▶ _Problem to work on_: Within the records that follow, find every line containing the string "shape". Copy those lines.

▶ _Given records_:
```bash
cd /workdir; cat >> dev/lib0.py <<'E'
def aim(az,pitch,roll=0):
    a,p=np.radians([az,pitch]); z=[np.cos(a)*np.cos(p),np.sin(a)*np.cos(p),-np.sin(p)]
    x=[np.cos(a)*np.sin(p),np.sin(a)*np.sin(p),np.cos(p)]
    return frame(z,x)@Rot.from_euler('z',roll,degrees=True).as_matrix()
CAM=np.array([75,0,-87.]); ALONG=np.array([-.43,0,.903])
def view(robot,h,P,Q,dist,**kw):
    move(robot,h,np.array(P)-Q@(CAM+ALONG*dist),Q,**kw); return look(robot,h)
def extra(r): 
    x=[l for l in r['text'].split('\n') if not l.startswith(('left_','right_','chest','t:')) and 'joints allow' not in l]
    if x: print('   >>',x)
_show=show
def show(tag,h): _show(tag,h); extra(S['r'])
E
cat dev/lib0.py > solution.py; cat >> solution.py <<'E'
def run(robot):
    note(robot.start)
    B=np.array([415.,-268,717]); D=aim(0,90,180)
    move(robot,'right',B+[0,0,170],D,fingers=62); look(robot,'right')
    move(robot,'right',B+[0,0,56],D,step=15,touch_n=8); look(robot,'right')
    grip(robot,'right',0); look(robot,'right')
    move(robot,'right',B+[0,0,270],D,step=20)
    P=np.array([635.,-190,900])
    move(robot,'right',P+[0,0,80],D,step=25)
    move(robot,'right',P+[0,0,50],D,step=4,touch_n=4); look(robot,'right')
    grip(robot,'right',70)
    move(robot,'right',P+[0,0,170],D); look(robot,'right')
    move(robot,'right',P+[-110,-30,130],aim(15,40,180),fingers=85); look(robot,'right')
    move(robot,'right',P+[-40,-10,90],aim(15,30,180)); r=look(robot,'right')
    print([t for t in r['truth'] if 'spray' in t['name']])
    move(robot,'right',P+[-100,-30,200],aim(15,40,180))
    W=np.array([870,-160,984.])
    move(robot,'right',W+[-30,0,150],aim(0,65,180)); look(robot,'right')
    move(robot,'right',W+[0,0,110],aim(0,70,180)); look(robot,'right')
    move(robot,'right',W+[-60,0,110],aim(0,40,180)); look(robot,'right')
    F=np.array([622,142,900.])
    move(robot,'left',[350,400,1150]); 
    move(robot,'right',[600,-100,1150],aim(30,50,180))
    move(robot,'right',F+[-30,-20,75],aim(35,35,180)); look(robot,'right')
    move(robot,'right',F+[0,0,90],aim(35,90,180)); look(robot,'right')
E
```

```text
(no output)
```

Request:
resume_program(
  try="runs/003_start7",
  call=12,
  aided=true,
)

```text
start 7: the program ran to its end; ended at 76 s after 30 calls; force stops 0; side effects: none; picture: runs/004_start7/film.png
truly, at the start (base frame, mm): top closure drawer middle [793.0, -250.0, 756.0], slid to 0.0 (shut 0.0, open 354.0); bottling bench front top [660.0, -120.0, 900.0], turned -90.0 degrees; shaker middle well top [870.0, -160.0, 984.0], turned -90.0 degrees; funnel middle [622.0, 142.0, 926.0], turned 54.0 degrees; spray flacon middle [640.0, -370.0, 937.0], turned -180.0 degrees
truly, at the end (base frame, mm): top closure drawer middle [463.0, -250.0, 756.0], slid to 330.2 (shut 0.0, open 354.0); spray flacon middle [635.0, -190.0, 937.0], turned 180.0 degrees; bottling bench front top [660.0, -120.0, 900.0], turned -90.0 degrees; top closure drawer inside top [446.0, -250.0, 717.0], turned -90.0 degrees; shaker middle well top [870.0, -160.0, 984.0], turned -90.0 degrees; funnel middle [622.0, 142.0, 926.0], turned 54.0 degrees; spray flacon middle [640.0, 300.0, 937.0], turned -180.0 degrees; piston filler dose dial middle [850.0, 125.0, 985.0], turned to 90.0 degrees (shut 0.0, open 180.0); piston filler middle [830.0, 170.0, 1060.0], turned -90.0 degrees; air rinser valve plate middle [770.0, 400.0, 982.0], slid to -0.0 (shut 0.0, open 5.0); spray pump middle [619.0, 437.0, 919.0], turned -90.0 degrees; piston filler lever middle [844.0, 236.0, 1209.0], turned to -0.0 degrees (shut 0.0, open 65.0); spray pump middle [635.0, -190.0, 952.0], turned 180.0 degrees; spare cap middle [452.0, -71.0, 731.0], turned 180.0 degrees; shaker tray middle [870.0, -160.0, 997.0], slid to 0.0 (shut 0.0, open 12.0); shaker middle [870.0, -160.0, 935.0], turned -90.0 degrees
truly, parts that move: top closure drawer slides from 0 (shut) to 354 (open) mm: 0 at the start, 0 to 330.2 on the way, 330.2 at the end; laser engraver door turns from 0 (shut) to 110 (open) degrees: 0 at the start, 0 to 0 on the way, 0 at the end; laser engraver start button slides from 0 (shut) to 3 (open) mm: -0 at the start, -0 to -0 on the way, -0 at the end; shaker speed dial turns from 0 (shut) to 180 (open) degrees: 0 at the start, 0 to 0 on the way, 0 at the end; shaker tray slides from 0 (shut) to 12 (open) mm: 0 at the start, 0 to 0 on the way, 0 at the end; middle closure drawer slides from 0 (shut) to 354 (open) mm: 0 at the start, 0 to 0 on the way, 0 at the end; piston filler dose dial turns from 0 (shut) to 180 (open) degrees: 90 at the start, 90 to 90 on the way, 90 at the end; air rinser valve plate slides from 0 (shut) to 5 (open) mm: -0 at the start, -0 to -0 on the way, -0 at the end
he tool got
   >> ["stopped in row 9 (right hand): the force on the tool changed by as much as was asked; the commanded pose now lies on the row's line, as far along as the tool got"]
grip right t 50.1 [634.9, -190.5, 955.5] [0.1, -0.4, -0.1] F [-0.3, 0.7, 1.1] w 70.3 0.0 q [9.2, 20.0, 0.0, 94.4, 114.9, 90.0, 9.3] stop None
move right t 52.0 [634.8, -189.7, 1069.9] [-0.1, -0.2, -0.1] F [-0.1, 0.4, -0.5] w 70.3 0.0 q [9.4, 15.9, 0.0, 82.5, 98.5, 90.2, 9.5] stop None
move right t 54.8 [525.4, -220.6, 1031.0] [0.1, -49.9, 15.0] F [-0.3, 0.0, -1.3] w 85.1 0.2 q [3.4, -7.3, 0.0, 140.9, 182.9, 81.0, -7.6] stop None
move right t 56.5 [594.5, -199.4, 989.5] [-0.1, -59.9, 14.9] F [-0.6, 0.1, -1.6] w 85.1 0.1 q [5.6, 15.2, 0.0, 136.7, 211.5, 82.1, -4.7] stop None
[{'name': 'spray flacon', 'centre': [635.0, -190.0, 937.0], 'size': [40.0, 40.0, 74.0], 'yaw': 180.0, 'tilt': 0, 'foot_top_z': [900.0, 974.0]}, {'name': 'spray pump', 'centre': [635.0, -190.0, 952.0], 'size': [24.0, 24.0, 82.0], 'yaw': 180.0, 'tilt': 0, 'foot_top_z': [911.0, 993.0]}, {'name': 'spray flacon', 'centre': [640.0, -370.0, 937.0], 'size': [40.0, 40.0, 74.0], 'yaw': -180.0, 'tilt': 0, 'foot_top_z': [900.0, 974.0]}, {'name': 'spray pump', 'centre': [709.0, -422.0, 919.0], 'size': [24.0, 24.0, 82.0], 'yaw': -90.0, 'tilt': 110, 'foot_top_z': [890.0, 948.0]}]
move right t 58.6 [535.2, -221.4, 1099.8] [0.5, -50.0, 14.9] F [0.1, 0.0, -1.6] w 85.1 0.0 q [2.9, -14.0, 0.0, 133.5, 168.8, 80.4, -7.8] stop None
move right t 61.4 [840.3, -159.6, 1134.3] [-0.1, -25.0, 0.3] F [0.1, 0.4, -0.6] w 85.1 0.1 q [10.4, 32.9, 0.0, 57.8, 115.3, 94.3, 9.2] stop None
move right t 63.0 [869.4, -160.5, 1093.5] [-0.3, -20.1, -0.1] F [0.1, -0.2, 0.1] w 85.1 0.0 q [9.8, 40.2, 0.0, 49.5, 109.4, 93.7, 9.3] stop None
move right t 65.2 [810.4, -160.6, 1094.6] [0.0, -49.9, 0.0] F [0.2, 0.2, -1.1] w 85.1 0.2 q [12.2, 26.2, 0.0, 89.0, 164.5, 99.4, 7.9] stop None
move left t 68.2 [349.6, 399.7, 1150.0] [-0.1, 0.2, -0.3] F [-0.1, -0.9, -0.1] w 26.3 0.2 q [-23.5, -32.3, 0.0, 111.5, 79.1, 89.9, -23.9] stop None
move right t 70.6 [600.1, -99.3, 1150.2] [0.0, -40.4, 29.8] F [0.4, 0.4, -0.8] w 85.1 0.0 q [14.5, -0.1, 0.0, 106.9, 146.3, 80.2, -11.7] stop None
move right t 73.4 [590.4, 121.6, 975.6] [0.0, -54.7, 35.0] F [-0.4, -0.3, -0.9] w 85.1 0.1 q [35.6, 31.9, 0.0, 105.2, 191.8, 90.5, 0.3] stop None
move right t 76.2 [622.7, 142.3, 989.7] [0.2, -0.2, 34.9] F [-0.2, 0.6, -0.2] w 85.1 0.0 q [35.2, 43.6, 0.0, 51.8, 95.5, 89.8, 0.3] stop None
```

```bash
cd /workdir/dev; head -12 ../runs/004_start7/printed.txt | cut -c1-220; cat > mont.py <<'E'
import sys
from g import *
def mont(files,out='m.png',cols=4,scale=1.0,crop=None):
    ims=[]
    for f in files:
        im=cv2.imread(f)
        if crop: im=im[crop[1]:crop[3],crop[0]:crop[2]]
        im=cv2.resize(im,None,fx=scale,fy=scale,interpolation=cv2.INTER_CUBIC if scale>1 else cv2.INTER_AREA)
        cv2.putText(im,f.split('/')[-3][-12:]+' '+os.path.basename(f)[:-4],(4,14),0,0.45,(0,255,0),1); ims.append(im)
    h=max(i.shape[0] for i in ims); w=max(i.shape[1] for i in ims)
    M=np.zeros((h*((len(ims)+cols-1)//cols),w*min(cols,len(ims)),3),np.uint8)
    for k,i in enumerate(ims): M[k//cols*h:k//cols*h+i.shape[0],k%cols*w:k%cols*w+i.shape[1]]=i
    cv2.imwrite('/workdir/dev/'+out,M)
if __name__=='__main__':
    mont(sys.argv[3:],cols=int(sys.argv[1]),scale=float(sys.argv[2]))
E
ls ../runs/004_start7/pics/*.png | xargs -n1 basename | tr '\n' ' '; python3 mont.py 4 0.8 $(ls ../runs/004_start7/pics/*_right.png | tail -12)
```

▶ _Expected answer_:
    h=max(i.shape[0] for i in ims); w=max(i.shape[1] for i in ims)
    for k,i in enumerate(ims): M[k//cols*h:k//cols*h+i.shape[0],k%cols*w:k%cols*w+i.shape[1]]=i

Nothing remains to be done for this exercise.